Third-Party Logistics firms swamping the rental market for warehouses
In a shifting industrial real estate landscape, third-party logistics providers (3PLs) are driving a significant share of warehouse leasing, according to reports from both CBRE and JLL.
The CBRE report attributes the drop-off in e-commerce activity to broader restructuring across the e-commerce sector. Despite this, 3PLs continue to thrive, occupying more industrial real estate space than retailers and manufacturers. This trend is largely due to their active repositioning against supply chain disruptions, growth in e-commerce, and demand for flexible, large-scale logistics facilities.
One of the key reasons for the 3PL sector’s growth in industrial real estate occupancy is supply chain resilience and inventory pull-forward. 3PLs are expanding their space holdings to buffer against ongoing supply chain volatility and tariff uncertainties, effectively acting as strategic inventory hubs to mitigate disruptions.
Another factor is the rise of e-commerce and distribution needs. Rapid growth in e-commerce has increased demand for warehouse space optimized for fulfillment, sorting, and last-mile logistics, roles often outsourced to 3PLs.
Manufacturers are also increasing their interest in industrial space, but they often seek build-to-suit properties with controlled costs, reflecting a slower, more strategic approach compared to 3PLs’ aggressive leasing.
3PLs favor flexibility amid macroeconomic uncertainty, opting for flexible, short-term leasing and large-bay spaces to adapt quickly to shifts in trade policy. In contrast, traditional retailers are reducing their commitments and contract lengths.

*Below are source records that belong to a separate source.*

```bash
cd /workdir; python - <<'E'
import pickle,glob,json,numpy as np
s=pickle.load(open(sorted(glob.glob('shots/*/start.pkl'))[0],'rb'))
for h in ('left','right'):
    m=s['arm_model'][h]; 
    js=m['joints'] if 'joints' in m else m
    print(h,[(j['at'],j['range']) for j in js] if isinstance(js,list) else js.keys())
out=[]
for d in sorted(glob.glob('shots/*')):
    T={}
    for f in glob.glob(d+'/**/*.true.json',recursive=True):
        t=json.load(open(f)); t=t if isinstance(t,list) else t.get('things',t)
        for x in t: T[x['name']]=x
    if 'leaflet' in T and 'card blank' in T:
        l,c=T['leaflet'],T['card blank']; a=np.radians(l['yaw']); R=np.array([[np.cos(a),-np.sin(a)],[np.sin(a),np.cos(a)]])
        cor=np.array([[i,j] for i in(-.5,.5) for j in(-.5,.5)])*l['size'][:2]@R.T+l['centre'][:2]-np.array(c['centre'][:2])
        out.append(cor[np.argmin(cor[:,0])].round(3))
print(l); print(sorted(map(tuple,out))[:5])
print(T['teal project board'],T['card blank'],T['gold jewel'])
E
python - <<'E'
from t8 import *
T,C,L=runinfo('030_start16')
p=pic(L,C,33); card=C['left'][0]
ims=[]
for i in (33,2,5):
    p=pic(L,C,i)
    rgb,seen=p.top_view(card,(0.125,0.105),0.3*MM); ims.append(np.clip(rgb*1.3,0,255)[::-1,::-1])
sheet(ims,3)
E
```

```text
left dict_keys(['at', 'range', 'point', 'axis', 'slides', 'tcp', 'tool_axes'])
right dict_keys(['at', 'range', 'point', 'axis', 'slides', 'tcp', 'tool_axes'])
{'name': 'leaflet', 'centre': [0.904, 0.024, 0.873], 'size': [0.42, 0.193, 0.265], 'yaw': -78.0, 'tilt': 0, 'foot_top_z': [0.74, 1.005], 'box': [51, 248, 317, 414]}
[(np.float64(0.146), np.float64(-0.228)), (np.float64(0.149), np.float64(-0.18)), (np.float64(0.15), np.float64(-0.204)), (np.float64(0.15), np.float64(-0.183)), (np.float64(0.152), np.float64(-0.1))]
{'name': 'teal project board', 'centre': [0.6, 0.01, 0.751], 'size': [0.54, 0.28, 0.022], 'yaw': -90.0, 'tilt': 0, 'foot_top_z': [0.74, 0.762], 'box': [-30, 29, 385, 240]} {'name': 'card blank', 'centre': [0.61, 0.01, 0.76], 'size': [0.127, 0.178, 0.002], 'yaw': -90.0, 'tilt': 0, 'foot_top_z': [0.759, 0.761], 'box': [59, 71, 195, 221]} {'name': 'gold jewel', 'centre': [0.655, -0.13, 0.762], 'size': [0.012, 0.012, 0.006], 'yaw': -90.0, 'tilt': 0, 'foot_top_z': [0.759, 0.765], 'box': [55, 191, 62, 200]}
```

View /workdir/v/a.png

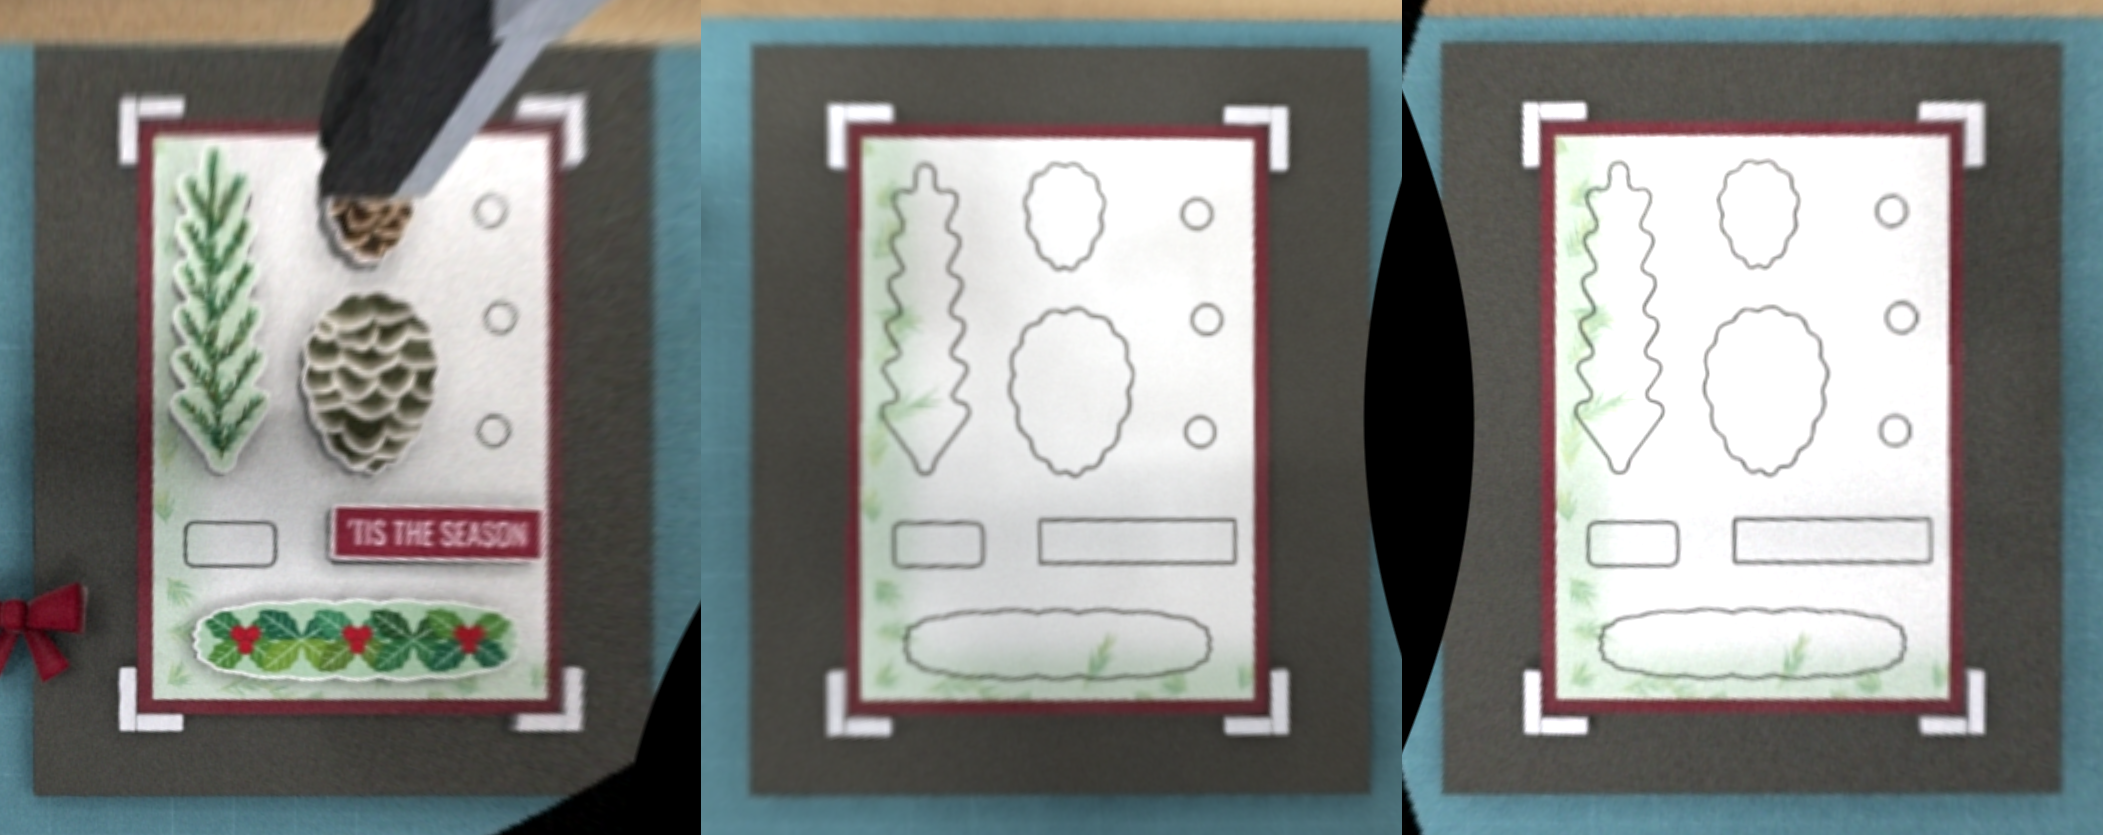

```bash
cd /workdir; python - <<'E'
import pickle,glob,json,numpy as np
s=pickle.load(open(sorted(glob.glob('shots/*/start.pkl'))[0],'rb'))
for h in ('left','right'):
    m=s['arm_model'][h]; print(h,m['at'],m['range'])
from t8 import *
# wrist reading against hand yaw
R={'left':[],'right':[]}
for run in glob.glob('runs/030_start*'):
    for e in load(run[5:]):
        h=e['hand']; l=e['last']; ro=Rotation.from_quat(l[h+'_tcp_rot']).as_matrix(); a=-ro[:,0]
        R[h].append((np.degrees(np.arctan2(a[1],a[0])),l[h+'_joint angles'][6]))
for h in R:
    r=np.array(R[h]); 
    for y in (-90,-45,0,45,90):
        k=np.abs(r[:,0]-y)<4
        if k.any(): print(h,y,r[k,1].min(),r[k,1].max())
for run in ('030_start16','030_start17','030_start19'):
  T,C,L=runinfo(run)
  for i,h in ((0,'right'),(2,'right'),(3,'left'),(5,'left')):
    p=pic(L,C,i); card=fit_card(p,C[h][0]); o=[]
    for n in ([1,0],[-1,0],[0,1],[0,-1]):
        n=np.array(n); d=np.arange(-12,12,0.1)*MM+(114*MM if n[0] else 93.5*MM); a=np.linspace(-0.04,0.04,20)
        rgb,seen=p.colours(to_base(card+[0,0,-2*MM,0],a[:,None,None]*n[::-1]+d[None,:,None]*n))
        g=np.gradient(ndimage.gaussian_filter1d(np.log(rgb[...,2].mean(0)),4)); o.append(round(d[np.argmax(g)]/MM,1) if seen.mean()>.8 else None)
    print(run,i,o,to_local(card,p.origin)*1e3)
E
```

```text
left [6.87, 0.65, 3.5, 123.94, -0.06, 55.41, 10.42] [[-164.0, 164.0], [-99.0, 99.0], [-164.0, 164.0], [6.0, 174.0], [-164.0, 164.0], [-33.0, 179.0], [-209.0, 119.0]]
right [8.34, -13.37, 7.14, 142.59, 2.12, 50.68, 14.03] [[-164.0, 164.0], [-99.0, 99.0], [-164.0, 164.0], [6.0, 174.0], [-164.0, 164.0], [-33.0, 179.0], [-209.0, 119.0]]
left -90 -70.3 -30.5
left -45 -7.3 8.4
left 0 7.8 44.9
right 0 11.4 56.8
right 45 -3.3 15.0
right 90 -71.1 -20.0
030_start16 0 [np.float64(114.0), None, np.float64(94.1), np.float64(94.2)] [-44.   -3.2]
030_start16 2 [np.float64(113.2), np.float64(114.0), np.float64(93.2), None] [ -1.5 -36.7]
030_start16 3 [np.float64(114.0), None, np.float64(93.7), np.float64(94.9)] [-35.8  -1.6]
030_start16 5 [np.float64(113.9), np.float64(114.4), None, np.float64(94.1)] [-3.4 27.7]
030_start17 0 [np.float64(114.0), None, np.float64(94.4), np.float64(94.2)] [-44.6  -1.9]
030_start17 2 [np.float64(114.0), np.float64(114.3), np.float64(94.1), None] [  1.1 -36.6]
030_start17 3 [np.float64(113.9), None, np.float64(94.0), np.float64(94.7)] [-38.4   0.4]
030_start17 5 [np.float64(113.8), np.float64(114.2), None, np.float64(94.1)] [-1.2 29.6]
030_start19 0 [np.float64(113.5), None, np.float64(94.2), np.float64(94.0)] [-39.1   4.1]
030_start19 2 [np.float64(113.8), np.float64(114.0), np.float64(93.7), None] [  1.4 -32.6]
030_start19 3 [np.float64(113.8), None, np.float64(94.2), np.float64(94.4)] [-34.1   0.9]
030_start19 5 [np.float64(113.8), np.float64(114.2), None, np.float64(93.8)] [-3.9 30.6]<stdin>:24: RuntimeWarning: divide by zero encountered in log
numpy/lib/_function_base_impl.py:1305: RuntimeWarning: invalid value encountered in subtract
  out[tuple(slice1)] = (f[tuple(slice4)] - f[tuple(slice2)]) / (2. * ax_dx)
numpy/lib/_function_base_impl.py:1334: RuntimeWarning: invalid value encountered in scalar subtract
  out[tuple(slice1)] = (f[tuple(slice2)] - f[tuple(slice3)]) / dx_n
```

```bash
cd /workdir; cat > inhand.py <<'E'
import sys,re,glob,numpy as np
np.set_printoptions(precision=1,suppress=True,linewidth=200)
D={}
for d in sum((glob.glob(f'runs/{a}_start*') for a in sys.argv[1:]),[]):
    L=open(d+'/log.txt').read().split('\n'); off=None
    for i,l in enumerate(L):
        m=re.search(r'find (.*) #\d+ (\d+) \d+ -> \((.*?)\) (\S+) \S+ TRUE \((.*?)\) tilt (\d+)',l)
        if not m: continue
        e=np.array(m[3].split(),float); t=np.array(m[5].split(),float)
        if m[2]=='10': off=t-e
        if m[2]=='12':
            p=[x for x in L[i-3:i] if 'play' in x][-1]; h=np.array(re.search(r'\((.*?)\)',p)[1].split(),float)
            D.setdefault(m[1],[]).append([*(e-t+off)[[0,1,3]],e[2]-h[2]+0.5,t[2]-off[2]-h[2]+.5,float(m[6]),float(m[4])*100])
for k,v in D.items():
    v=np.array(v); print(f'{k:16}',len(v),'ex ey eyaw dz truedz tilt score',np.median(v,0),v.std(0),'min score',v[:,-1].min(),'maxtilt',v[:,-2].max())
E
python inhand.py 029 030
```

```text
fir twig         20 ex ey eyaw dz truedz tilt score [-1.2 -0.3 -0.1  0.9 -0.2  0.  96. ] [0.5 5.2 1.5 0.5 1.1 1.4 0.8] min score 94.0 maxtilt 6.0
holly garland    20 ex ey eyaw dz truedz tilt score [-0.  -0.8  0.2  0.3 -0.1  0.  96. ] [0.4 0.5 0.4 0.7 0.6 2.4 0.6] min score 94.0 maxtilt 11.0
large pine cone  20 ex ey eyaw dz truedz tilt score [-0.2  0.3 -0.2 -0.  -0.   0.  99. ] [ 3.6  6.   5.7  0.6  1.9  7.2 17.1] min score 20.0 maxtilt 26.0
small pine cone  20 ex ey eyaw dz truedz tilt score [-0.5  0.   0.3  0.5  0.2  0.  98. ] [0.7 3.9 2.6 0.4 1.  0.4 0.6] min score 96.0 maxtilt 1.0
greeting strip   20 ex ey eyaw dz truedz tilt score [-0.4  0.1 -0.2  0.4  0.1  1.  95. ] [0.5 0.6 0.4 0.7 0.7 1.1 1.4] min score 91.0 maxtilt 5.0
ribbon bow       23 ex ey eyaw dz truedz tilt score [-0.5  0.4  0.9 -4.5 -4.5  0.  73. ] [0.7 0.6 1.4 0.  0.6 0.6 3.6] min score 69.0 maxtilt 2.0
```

Despite rising vacancy rates and slowing rent growth, large-bay logistics buildings remain attractive to 3PLs who negotiate favorable terms and concessions, while smaller retail-related spaces face tighter supply.
The JLL report provides a "most thorough preview of potential future leasing decisions." According to the report, 3PLs accounted for 28.9 million square feet of space in the top 100 industrial leases, occupying 38 of the top leases. This is largely due to higher rents and operating costs causing retailers and manufacturers to outsource warehousing and distribution operations.
Traditional retailers, on the other hand, have reduced their expected space requirements by 16.7% year-over-year, according to the JLL report. This decrease, along with macroeconomic uncertainty, has led to a 10.9% year-over-year decrease in demand.
The CBRE report also highlights a more than half decrease in total mega warehouse leasing activity in the first half of 2022. Activity among e-commerce tenants declined, with a 77% year-over-year decline in lease count and total square footage leased dropping 64%.
Interest in build-to-suit properties has increased more than 117% since 2018, with rising interest from manufacturers attempting to move production closer to the end consumer. Prospective logistics-oriented tenants now account for 15.4% of total demand through 2026.
The strategic move towards long-term cost control, operational stability, and asset appreciation is a response to the evolving industrial real estate landscape. JLL, Inc.'s annual demand analysis shows that 3PL, logistics, and distribution tenants now account for the largest share of the pipeline, with demand from the group up 12.8% year-over-year to 185.4 million square feet.
In conclusion, 3PLs dominate warehouse leasing because they act as critical intermediaries in evolving, regionalized supply chains, serving multiple clients and adapting faster to market and trade uncertainties than single-brand retailers or manufacturers focused on production.
The growth of third-party logistics providers (3PLs) in the industrial real estate sector is not confined to warehouse leasing alone; it also extends into the broader finance industry, as reported by CBRE and JLL. This is evident in the increasing demand for flexible, large-scale logistics facilities, which 3PLs are actively acquiring to ensure supply chain resilience and inventory pull-forward.
Moreover, the finance aspect is further highlighted in the strategic move towards long-term cost control, operational stability, and asset appreciation, as 3PLs actively negotiate favorable terms and concessions for large-bay logistics buildings, despite rising vacancy rates and slowing rent growth.